Table 6. Grant Configuration Parameters
Parameter Name	Description
`GrantConfig`	Describes how to handle grants.
`GrantHandlerAuto`	Auto-approves client authorization grant requests.
`GrantHandlerDeny`	Auto-denies client authorization grant requests.
`GrantHandlerPrompt`	Prompts the user to approve new client authorization grant requests.
`Method`	Determines the default strategy to use when an OAuth client requests a grant.This method will be used only if the specific OAuth client does not provide a strategy of their own. Valid grant handling methods are: auto: always approves grant requests, useful for trusted clients prompt: prompts the end user for approval of grant requests, useful for third-party clients deny: always denies grant requests, useful for black-listed clients

Image Configuration

Table 7. Image Configuration Parameters
Parameter Name	Description
`Format`	The format of the name to be built for the system component.
`Latest`	Determines if the latest tag will be pulled from the registry.

Image Policy Configuration

Table 8. Image Policy Configuration Parameters
Parameter Name	Description
`DisableScheduledImport`	Allows scheduled background import of images to be disabled.
`MaxImagesBulkImportedPerRepository`	Controls the number of images that are imported when a user does a bulk import of a Docker repository. This number defaults to 5 to prevent users from importing large numbers of images accidentally. Set -1 for no limit.
`MaxScheduledImageImportsPerMinute`	The maximum number of scheduled image streams that will be imported in the background per minute. The default value is 60.
`ScheduledImageImportMinimumIntervalSeconds`	The minimum number of seconds that can elapse between when image streams scheduled for background import are checked against the upstream repository. The default value is 15 minutes.
`AllowedRegistriesForImport`	Limits the docker registries that normal users may import images from. Set this list to the registries that you trust to contain valid Docker images and that you want applications to be able to import from. Users with permission to create Images or ImageStreamMappings via the API are not affected by this policy - typically only administrators or system integrations will have those permissions.
`AdditionalTrustedCA`	Specified a filepath to a PEM-encoded file listing additional certificate authorities that should be trusted during imagestream import. This file needs to be accessible to the API server process. Depending how your cluster is installed, this may require mounting the file into the API server pod.
`InternalRegistryHostname`	Sets the hostname for the default internal image registry. The value must be in `hostname[:port]` format. For backward compatibility, users can still use `OPENSHIFT_DEFAULT_REGISTRY` environment variable but this setting overrides the environment variable. When this is set, the internal registry must have its hostname set as well. See setting the registry hostname for more details.
`ExternalRegistryHostname`	ExternalRegistryHostname sets the hostname for the default external image registry. The external hostname should be set only when the image registry is exposed externally. The value is used in `publicDockerImageRepository` field in ImageStreams. The value must be in `hostname[:port]` format.

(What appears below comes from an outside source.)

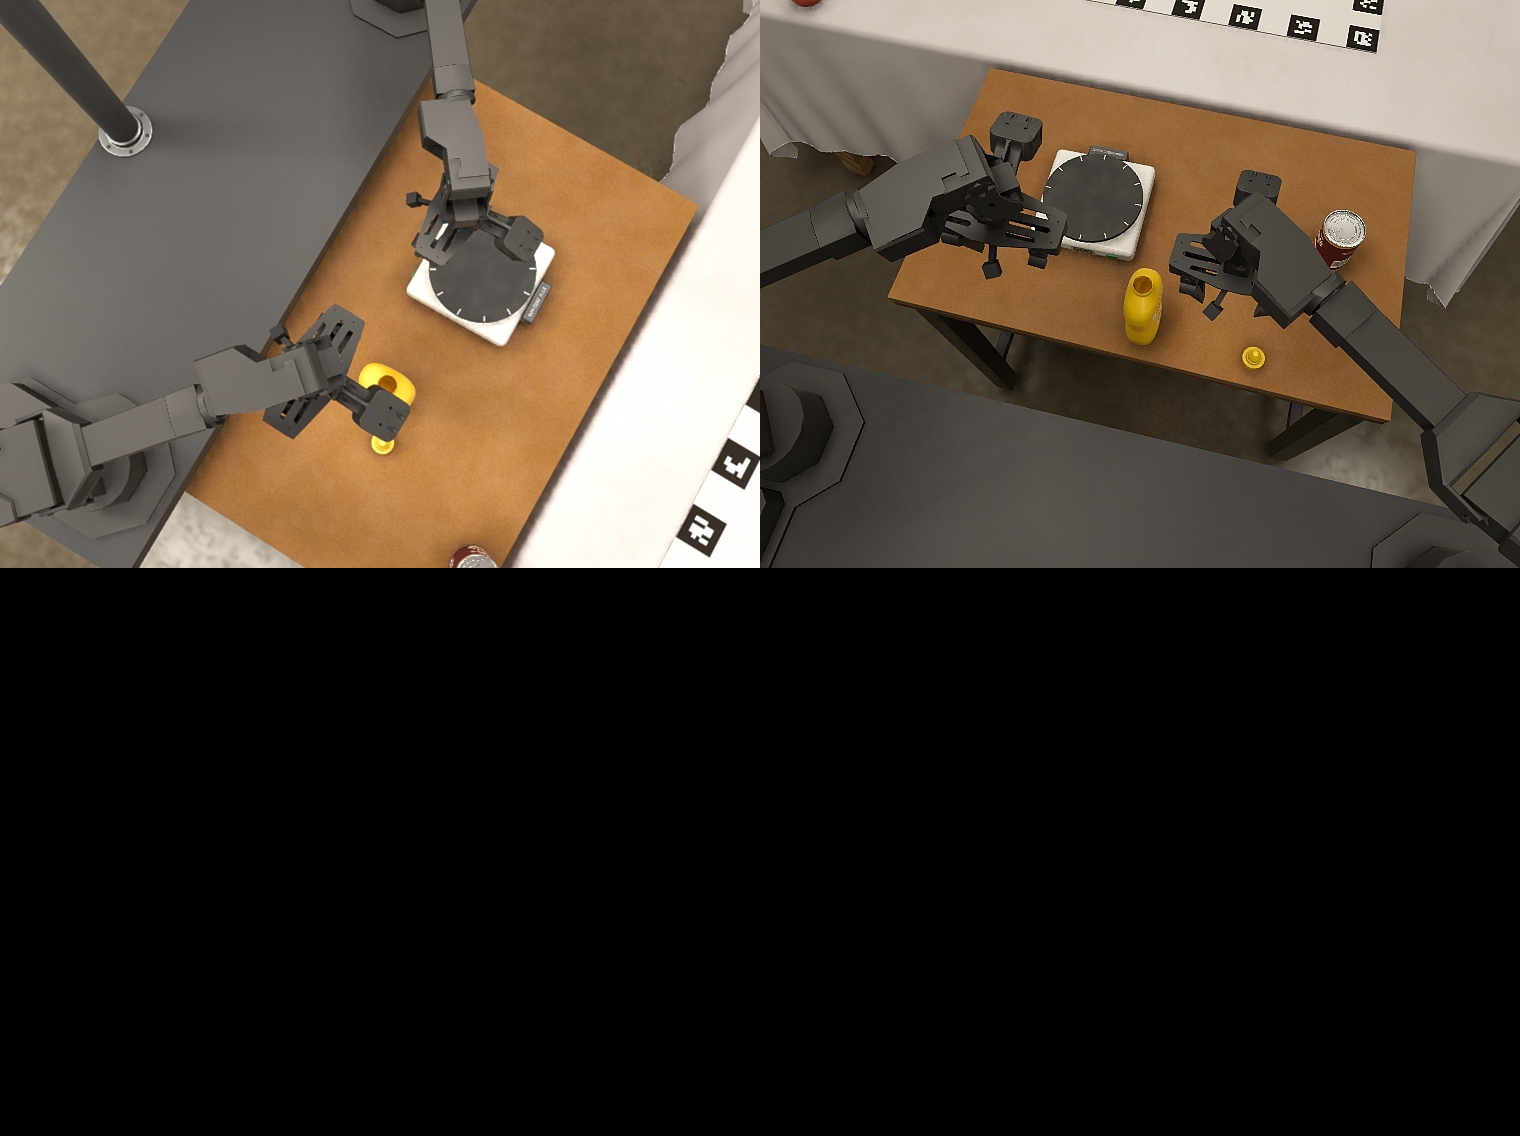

Kubernetes Master Configuration

Table 9. Kubernetes Master Configuration Parameters
Parameter Name	Description
`APILevels`	A list of API levels that should be enabled on startup, v1 as examples.
`DisabledAPIGroupVersions`	A map of groups to the versions (or `*`) that should be disabled.
`KubeletClientInfo`	Contains information about how to connect to kubelets.
`KubernetesMasterConfig`	Contains information about how to connect to kubelet’s KubernetesMasterConfig. If present, then start the kubernetes master with this process.
`MasterCount`	The number of expected masters that should be running. This value defaults to 1 and may be set to a positive integer, or if set to -1, indicates this is part of a cluster.
`MasterIP`	The public IP address of Kubernetes resources. If empty, the first result from `net.InterfaceAddrs` will be used.
`MasterKubeConfig`	File name for the *.kubeconfig* file that describes how to connect this node to the master.
`PodEvictionTimeout`	Controls grace period for deleting pods on failed nodes. It takes valid time duration string. If empty, you get the default pod eviction timeout. The default is `5m0s`.
`ProxyClientInfo`	Specifies the client cert/key to use when proxying to pods.For example: proxyClientInfo: certFile: master.proxy-client.crt keyFile: master.proxy-client.key
`ServicesNodePortRange`	The range to use for assigning service public ports on a host. Default 30000-32767.
`ServicesSubnet`	The subnet to use for assigning service IPs.
`StaticNodeNames`	The list of nodes that are statically known.

Network Configuration

Choose the CIDRs in the following parameters carefully, because the IPv4 address space is shared by all users of the nodes. OpenShift Container Platform reserves CIDRs from the IPv4 address space for its own use, and reserves CIDRs from the IPv4 address space for addresses that are shared between the external user and the cluster.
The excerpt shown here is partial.